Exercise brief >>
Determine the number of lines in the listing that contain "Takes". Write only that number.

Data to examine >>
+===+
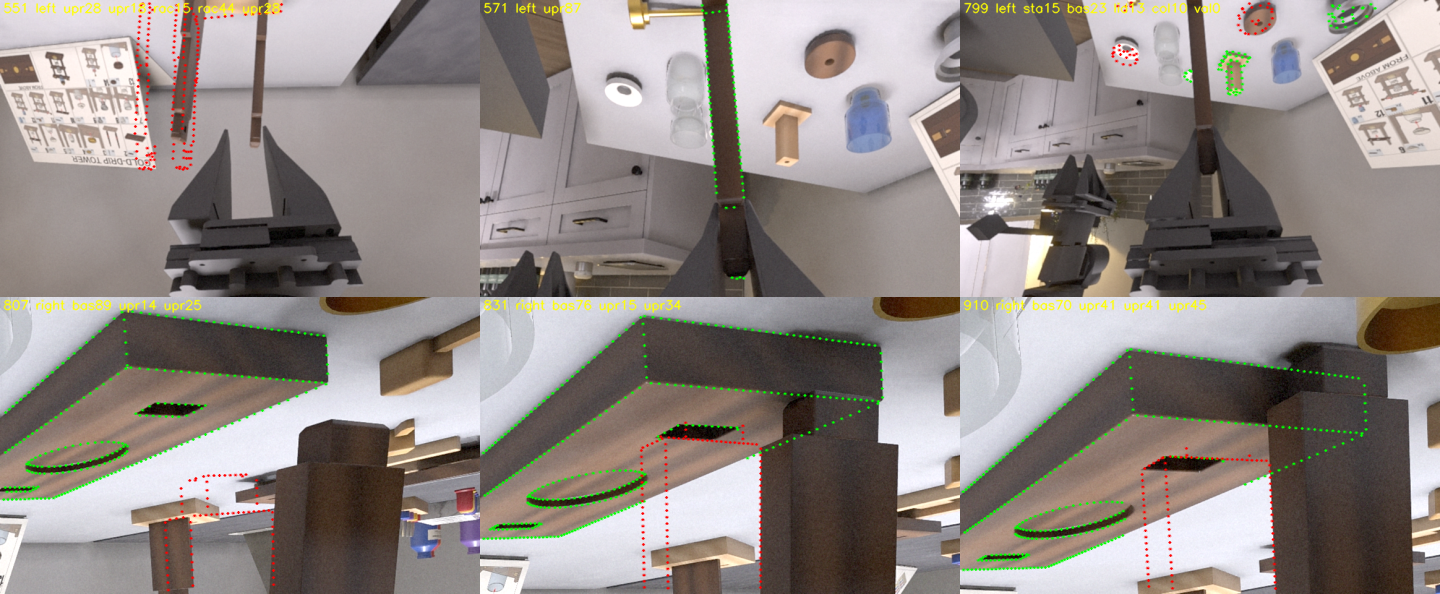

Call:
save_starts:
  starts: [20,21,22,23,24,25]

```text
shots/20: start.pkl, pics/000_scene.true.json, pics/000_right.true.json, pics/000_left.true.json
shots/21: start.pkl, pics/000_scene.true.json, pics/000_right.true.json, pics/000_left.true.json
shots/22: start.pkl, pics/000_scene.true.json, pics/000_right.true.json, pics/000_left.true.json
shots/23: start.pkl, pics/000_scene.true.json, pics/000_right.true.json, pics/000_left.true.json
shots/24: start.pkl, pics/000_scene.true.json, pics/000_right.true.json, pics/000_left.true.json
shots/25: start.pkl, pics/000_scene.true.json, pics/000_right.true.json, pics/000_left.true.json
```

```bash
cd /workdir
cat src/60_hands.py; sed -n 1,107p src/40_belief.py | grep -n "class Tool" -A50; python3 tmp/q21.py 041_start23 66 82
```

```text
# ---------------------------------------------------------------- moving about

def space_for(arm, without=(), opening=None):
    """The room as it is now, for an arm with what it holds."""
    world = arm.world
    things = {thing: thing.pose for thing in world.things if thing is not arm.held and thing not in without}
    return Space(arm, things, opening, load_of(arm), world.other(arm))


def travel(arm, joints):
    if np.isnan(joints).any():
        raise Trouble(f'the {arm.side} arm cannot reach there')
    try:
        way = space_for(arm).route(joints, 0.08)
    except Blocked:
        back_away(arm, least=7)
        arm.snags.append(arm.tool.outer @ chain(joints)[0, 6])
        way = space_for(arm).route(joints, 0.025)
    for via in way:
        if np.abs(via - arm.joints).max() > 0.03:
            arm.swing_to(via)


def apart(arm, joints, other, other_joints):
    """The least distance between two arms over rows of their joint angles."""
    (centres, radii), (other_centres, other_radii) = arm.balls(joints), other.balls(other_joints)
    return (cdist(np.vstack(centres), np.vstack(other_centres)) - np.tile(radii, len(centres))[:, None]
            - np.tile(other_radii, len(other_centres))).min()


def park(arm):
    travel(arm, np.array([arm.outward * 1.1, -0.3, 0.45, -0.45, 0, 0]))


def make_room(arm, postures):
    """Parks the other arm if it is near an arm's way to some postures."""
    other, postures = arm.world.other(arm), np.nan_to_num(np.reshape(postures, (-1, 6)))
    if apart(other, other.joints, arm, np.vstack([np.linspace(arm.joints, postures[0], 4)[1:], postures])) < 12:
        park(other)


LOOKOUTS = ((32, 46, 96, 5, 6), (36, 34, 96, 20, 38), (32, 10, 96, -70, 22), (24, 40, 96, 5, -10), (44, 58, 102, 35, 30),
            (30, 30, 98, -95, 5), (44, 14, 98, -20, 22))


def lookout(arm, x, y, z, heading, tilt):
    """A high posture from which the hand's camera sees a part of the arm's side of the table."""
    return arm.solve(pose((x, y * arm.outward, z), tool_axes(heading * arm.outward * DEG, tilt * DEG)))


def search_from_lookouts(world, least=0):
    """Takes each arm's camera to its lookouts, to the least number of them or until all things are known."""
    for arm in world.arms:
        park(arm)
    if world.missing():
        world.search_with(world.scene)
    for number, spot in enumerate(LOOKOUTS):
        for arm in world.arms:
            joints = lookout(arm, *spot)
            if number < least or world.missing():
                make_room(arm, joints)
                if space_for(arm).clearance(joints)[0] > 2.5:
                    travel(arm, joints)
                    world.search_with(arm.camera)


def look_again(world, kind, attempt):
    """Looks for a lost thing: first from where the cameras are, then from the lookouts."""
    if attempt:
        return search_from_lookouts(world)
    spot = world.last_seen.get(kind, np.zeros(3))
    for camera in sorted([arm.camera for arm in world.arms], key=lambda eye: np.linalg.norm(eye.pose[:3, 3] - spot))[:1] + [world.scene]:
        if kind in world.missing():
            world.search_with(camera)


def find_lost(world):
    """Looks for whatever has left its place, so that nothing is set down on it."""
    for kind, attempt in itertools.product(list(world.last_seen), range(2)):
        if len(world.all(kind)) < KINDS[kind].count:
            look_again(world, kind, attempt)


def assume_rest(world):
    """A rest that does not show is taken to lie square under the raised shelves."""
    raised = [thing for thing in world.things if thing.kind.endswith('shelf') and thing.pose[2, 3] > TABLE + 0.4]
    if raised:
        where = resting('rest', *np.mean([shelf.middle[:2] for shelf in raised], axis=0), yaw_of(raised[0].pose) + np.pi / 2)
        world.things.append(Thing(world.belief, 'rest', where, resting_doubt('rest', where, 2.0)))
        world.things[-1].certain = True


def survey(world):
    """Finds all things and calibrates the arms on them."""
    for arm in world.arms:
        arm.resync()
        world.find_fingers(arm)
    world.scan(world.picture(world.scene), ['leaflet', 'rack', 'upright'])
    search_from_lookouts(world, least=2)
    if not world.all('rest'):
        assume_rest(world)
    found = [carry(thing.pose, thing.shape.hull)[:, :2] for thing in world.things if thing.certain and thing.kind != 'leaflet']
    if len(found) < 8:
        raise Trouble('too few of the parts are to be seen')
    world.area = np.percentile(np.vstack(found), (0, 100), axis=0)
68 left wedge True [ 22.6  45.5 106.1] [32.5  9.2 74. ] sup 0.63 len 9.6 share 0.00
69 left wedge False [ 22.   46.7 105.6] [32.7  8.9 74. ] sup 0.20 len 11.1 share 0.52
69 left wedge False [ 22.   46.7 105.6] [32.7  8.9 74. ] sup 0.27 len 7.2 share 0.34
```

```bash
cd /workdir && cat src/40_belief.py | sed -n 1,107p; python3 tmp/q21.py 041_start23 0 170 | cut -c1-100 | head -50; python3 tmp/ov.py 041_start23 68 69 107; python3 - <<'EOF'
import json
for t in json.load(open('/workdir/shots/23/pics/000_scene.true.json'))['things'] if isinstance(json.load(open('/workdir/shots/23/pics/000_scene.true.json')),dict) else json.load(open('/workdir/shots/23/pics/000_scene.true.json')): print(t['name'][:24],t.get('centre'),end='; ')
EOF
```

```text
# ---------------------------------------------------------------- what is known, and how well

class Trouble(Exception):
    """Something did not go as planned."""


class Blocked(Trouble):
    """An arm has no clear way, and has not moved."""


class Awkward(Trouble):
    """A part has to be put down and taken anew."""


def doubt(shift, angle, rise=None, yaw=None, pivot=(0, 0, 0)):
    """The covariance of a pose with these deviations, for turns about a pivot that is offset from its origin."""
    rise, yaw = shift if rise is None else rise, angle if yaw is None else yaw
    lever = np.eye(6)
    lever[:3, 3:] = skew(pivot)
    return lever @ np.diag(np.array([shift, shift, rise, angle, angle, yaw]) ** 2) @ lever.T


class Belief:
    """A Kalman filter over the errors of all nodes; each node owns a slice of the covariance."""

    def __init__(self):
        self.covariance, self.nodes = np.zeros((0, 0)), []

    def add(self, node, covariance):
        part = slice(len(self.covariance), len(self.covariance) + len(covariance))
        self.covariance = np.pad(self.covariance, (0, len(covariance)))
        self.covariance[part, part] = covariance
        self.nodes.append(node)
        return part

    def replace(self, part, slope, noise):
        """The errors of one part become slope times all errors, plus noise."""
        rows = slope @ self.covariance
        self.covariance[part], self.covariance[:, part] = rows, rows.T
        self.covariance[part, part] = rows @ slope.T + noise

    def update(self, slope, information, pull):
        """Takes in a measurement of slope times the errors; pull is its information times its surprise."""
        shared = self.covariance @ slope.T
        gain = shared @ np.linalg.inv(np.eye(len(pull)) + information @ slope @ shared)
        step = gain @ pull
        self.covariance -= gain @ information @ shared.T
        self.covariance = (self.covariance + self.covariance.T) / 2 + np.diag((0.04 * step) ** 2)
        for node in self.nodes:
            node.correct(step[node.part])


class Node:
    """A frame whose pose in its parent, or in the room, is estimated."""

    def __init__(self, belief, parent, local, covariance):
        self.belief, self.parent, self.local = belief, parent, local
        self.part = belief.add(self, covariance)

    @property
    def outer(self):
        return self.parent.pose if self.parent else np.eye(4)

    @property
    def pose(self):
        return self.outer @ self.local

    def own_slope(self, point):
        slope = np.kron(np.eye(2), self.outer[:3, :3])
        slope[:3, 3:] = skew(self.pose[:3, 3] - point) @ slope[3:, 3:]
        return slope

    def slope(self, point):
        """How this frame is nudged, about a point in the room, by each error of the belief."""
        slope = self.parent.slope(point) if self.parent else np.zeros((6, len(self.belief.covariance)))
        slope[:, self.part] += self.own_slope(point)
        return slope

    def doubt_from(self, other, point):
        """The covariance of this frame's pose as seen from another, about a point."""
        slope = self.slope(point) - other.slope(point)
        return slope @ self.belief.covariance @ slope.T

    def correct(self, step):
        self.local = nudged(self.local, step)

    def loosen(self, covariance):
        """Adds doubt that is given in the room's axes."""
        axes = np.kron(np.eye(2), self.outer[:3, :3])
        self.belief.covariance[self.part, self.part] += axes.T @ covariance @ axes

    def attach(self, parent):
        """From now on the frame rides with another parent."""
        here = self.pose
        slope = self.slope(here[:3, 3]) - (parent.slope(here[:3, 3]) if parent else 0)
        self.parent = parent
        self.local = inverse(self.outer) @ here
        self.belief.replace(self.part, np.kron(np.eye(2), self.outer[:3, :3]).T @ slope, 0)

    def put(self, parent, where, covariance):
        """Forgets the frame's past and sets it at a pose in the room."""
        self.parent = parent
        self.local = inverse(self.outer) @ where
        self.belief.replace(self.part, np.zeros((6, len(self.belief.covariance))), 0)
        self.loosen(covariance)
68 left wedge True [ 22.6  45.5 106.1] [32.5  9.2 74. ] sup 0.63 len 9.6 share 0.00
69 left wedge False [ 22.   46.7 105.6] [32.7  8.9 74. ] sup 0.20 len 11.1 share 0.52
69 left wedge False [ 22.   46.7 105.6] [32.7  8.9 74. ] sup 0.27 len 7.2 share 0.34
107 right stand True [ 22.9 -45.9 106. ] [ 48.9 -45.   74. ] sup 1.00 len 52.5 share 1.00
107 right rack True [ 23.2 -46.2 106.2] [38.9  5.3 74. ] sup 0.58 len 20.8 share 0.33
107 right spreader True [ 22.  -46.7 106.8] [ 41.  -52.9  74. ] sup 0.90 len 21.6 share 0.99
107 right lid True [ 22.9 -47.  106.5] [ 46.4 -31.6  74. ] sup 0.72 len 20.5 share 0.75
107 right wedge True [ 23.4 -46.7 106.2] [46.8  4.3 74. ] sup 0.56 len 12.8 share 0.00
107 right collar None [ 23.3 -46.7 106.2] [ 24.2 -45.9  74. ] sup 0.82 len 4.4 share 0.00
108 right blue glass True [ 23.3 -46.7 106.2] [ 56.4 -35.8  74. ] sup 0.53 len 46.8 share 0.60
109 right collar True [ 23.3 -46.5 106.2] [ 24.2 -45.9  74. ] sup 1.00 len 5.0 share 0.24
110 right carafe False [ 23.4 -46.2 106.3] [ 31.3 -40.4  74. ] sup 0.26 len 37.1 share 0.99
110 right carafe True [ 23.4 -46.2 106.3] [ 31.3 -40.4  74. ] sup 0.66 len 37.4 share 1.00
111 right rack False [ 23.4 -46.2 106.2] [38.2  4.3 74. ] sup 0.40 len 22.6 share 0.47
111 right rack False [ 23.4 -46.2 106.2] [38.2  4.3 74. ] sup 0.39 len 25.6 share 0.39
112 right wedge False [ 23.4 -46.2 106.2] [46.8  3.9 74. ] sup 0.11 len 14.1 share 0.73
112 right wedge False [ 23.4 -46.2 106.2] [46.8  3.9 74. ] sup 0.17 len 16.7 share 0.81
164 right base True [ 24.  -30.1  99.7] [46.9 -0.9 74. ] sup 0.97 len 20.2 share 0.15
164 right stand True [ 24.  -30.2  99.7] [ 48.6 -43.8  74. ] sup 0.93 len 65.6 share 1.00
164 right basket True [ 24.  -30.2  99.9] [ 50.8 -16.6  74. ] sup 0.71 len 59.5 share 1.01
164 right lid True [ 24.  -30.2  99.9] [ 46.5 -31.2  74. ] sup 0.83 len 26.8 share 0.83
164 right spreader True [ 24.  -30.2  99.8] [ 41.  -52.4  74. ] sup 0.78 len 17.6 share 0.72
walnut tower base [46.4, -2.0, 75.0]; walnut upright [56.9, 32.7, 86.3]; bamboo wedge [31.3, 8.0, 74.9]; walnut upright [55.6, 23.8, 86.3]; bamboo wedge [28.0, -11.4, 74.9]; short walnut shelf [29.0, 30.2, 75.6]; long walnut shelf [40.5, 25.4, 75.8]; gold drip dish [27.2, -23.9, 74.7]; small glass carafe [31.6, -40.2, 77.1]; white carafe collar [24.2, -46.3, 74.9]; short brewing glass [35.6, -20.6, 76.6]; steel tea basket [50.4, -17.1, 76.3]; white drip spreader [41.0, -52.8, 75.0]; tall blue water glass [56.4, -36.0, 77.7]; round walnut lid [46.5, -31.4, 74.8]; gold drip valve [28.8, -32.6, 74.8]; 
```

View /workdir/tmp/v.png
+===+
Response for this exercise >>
2